Essentially, a bunch of pro-unification people got the king of a kingdom in northern Italy (close to the French border) to support them and with a bunch of fellow idealists they headed south and got rid of the Spanish and French and Austrian etc rulers and united the country under one king. OK technically two: the Pope wasn't happy with the idea of giving up Rome and it took until World War II for a proper settlement to be resolved (for a while the Catholic Church essentially refused to accept Italy as a nation and told Catholics to boycott elections).
Italian as a language has technically existed since the Middle Ages: the Italian dialect of Florence (the language of the poets Dante and Petrarch who had dreamed of unification back then) is the basis of modern-day Italian. To claim that Italian as a language does not exist is rather specious. Italian is a descendant of Latin, like any of the Italian dialects, and thus it has as significant a tie to the land as any other widely-spoken Italian dialect (except perhaps Latin itself, since the Papacy kept it going for a long time so in a way it still hung around, but even then Latin would have existed with other Latin/Italic dialects). Italian is so similar to medieval Tuscan dialects that with a good knowledge of Italian you can (with a bit of work) read works by those old poets. It's more similar to modern Italian than Old English is to English (even Latin is more similar to Italian than Old English and modern English).

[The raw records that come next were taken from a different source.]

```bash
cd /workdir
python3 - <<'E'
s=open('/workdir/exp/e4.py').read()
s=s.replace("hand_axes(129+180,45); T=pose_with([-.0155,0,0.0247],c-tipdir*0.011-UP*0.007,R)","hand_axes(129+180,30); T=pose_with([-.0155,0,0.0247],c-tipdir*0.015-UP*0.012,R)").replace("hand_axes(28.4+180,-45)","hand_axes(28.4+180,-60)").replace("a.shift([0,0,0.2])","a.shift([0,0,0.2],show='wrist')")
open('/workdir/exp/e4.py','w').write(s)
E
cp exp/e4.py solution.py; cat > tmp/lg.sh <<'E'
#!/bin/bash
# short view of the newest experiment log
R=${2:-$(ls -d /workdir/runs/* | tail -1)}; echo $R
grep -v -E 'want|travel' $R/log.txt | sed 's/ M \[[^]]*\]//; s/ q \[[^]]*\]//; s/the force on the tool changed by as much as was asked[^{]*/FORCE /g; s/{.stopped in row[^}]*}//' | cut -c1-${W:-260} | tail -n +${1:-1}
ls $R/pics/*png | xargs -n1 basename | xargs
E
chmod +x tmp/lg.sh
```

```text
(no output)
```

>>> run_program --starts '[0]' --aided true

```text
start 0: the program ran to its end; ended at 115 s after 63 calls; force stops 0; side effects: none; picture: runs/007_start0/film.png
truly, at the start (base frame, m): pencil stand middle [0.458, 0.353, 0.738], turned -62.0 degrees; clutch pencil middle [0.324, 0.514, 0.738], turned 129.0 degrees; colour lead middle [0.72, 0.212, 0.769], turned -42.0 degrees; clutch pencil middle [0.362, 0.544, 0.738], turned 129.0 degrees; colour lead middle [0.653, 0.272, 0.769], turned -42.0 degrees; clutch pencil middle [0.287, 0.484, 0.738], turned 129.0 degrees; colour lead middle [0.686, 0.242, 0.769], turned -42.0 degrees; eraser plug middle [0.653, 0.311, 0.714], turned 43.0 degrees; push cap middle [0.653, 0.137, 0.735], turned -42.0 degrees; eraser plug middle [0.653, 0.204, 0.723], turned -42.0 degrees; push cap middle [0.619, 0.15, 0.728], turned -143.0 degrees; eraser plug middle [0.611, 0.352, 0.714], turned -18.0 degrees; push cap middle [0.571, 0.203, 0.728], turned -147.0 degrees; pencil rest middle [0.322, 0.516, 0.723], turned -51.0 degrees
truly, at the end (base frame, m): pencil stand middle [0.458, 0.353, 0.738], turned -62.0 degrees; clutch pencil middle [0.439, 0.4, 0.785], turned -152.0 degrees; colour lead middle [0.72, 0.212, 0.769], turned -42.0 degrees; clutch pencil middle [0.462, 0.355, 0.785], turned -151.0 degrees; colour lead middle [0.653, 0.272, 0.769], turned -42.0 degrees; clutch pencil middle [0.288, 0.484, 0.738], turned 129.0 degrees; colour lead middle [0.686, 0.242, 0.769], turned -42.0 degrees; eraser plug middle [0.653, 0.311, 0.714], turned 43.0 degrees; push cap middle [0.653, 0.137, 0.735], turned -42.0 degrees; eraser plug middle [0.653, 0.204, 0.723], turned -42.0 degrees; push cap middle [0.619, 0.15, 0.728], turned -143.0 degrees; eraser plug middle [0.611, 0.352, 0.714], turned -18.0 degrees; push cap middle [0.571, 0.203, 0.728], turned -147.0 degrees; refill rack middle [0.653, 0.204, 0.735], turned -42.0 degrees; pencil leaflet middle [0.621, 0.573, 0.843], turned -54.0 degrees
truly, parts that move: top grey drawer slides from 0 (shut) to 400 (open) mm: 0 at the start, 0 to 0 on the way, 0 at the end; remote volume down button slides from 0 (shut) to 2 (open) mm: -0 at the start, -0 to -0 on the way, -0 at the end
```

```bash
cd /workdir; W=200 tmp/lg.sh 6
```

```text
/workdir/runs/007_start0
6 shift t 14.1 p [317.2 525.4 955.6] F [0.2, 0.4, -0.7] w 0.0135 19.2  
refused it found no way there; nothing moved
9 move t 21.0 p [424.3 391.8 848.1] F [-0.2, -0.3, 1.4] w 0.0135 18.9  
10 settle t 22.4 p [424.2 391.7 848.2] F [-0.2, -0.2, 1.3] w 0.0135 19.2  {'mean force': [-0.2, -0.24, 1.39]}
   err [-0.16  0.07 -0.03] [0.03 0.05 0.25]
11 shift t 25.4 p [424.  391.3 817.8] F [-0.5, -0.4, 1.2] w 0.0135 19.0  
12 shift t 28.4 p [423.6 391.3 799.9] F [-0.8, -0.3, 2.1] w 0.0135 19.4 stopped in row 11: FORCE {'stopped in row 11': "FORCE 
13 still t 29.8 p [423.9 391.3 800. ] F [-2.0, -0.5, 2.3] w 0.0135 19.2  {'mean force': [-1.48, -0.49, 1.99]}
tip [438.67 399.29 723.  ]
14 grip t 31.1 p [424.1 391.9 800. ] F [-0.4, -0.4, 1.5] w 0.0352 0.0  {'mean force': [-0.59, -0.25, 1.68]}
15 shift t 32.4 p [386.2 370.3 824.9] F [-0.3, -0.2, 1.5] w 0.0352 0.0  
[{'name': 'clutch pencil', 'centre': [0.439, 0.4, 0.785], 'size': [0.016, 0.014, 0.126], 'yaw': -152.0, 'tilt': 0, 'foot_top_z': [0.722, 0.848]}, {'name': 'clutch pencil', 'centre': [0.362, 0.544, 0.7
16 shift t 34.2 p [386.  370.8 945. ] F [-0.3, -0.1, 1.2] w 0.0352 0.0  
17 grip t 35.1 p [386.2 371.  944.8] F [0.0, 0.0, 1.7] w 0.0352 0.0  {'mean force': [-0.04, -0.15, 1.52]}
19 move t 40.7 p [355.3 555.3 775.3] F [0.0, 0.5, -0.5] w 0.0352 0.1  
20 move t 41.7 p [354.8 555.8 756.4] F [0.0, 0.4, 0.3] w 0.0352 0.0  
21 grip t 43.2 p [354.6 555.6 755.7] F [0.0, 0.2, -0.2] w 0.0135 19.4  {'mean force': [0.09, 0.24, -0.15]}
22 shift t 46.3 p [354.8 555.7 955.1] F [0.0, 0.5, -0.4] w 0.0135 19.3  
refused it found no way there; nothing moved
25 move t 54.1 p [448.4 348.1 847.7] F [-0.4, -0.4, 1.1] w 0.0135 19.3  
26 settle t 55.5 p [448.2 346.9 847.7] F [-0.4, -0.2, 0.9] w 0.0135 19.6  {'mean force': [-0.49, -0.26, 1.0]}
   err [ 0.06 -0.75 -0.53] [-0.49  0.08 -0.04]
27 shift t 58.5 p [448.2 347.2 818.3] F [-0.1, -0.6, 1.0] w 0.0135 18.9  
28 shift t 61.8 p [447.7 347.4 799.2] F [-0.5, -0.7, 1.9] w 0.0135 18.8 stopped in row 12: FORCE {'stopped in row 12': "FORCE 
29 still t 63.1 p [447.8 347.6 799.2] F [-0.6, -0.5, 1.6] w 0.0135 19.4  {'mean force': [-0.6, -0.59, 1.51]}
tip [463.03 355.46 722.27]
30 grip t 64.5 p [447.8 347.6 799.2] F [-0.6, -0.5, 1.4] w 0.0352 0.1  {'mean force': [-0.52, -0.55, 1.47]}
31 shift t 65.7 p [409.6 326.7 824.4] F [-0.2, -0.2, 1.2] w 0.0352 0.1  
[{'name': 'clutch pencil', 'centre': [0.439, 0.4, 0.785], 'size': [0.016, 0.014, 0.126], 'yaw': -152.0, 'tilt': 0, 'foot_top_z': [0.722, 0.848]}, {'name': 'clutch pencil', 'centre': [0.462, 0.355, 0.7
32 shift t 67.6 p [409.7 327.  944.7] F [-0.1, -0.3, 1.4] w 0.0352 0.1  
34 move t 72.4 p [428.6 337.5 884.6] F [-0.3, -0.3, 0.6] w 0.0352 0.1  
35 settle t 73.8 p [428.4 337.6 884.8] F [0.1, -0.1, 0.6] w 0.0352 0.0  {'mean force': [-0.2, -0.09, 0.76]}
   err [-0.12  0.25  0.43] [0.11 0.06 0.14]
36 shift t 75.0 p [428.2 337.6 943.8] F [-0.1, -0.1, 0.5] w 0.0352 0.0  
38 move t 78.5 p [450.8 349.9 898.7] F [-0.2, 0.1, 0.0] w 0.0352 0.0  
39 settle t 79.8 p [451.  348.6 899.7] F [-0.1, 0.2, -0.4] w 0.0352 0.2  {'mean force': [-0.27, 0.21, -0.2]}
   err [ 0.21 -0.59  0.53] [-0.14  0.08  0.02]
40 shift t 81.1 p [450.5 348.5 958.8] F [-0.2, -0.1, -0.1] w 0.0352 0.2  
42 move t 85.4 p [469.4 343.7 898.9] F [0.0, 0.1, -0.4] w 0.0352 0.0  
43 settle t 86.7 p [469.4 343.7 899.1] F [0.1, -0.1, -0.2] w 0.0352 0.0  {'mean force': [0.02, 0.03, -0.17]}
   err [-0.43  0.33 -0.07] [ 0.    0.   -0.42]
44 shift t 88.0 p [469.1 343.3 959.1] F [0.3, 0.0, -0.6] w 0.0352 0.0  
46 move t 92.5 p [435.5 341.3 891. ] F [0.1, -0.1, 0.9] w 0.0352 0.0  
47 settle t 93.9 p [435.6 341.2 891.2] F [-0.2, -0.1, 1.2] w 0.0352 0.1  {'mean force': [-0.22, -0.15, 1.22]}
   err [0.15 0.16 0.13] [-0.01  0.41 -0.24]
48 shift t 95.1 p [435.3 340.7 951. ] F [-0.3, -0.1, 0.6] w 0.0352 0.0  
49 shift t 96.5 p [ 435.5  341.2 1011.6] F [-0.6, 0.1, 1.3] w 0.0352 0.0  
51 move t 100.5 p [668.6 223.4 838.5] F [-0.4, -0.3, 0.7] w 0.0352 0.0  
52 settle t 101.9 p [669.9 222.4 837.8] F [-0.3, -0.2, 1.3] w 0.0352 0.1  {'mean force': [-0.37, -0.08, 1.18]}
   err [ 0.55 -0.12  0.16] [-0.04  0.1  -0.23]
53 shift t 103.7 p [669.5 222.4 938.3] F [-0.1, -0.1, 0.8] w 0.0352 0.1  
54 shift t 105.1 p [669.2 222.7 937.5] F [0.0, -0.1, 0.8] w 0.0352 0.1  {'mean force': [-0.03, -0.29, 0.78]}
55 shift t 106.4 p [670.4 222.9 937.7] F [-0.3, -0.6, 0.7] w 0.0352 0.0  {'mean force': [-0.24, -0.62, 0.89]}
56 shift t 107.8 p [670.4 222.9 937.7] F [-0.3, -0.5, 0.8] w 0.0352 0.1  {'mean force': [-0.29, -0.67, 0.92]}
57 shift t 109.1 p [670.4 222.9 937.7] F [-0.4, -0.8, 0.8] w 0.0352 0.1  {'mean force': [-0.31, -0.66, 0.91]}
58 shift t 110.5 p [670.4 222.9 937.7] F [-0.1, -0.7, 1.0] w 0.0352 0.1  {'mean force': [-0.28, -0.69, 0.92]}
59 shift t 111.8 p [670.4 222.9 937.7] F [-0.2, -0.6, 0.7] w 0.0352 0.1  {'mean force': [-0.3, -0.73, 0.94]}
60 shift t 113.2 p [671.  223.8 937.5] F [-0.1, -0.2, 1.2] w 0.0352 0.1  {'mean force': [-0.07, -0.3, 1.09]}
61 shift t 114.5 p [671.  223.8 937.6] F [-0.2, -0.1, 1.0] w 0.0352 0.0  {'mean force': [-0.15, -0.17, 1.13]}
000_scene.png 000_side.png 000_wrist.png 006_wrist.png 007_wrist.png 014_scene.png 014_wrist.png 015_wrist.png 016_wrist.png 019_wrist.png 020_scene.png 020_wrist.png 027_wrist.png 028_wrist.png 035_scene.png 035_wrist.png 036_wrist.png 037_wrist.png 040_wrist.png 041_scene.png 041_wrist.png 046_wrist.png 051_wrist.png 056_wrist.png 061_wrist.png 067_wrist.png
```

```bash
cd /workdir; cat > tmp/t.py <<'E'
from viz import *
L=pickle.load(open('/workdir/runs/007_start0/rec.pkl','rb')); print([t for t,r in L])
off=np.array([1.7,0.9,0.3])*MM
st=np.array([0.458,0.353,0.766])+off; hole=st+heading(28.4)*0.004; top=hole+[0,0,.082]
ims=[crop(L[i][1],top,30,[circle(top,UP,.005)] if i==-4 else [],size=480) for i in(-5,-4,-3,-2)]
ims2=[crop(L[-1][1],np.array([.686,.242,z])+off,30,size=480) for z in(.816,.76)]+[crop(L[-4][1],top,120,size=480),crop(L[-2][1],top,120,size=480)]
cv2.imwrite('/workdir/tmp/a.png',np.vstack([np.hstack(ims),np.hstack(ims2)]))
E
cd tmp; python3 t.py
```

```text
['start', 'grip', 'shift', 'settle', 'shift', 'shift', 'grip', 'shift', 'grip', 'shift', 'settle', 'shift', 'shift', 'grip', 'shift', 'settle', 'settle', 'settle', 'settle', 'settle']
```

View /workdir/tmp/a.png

While I enjoy being self-deprecating about Italy's awkward history, it is no less weird than any other country. Germany didn't unite properly until after Italy, although it had been the main part of the Holy Roman Empire not too long before so it had some degree of unity in a way Italy didn't.
But, Italy did have a problem of Italian identity in that it did have to be 'manufactured'. There was a bit of a morale problem in WWI since farmers from the south were fighting in battlefields in the north with no idea why they should care about these 'Italians'. Poor literacy rates also prevented the adoption of Italian as a language for quite a while, so I do concede that dialects of Italian were much more widely spoken than Italian for a long time. So much so that I think my nonni's generation might be the last to have really grown up speaking it from birth and only learning Italian as a second language (i.e. it took that long for it to become commonly used). Mussolini and Fascism helped instil a sense of national identity in the country (as one would expect) and so by WWII Italy was well and truly 'Italy', but even then, Italians still have a strong parochialism and the North and South have often been at odds with each other (there was even a party that advocated for the North to secede from the rest). Also the world wars caused some border-shifting (e.g. Trieste which if you look at it on a map doesn't even look like it's in Italy. There area around there has shifted a lot).
All country borders are arbitrary and ill-defined. All nations are equally made-up and to suggest Italy is any less legitimate is mean. Also I feel like the point of the original post was just to point out that history is weird, so I'm not annoyed about the post. It's just I studied this stuff at Uni and now whenever I get the chance I go into a long-winded spiel about the history of Italy. I wrote this for my own fun.
There isn’t some day in history when Rome started being medieval Italy. In fact, what is an Italy? Why is an Italy? When is an Italy? What am Italy? Does Italy really exist? All questions you end up asking yourself when you stare at history for so long that you go cross-eyed.